Par Rafael F. Guenoun.

À l’approche des fêtes, et au vu des différentes restrictions qui doivent s’appliquer (ou pas) lors des célébrations de Noël et du jour de l’an, il convient de faire un point sur cette année 2020 et sur ce qu’elle nous apprend de notre rapport à la liberté et du système politique sur lequel nous nous reposons pour résoudre des problèmes collectifs.

Très tôt lors de la pandémie, nombreux furent ceux qui dirent – un peu vite – qu’il n’y a « pas de libertarien dans une pandémie ».

La réponse du Cato Institute à un tweet fort réducteur de Derek Thompson, journaliste à The Atlantic, ne tarda pas à arriver. Pourtant, mis à part pointer les échecs des gouvernants, l’article de Cato n’explique pas en quoi le libertarianisme répond aux problèmes que rencontrent les citoyens des pays occidentaux, qui mangent vague après vague de ce satané virus et, avec chaque vague, leur lot de restrictions.

Soyons clairs : les discussions sur la gravité de la maladie, l’action (et/ou l’inaction) des gouvernements, ou encore sur les traitements efficaces ou acceptables n’ont que très peu de chances d’aboutir à un consensus, du moins à court terme.

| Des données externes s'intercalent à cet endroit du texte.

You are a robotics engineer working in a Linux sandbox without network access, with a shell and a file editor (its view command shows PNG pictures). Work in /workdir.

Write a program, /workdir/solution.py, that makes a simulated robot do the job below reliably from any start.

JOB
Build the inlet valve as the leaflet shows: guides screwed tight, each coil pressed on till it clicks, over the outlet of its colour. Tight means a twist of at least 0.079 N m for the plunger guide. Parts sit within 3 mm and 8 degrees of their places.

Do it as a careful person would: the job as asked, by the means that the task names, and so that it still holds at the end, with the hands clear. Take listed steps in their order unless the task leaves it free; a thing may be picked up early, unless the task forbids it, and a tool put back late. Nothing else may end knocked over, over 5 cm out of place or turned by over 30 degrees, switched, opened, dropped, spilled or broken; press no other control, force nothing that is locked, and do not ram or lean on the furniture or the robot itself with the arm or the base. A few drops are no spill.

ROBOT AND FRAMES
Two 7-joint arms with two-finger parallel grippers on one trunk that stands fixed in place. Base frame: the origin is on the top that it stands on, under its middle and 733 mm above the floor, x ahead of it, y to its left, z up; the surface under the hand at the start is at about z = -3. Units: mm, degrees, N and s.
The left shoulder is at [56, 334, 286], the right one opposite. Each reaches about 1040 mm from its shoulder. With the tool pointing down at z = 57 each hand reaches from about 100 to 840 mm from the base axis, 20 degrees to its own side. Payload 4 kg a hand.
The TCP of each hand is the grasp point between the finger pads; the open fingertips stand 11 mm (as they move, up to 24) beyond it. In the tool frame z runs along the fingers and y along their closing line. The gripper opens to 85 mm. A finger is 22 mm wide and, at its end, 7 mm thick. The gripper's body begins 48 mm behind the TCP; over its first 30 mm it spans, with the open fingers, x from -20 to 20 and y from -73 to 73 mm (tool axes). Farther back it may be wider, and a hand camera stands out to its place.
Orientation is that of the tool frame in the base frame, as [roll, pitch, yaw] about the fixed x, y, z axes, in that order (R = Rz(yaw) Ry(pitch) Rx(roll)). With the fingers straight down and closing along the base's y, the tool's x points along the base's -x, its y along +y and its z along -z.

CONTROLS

Par exemple, certains diront qu’on ne doit pas enfermer toute une société pour une maladie qui n’affecte gravement que les personnes âgées et/ou souffrantes de pathologies préalables. Nombreux sont les libéraux et libertariens ayant adopté cet argument qui débouche sur un nouveau débat éthique : qui décide de qui meurt lors d’une pandémie ?

Autrement dit : si elle n’affecte que « les vieux » et les « faibles », est-il acceptable que tout reste ouvert et donc qu’on les laisse mourir, ou que l’on assigne à résidence les individus à risque ? Je n’ai pas de réponses à ces questions, bien que – en tant que parent d’une personne présentant des comorbidités – j’aie ma propre opinion.

En tant que libertarien, je considère que cette opinion n’engage que moi et les personnes avec qui je m’associe volontairement. Et voilà précisément en quoi les libéraux et libertariens peuvent participer à la résolution pacifique de l’aspect politique de cette crise sanitaire..

Nous avons, à présent, assez d’information pour comprendre quelles mesures politiques engendrent quelles conséquences sanitaires (notez : pas quelles sont les bonnes ou les mauvaises mesures, ces appréciations étant purement subjectives).

L’expérience suédoise nous montre que l’ouverture entraine une plus grande circulation du virus. Celle de Taïwan nous prouve que des restrictions des libertés individuelles, notamment de la libre circulation des personnes, permet de limiter la circulation du virus, donc les contaminations, donc les décès et/ou la surcharge des hôpitaux.

Plus loin encore, l’expérience de la ville de Gunnison, au Colorado, lors de la grippe de 1918, est très instructive. Ce petit patelin de 1300 habitants s’est entièrement renfermé sur lui-même et a tout simplement empêché le virus d’y entrer pendant les deux premières vagues.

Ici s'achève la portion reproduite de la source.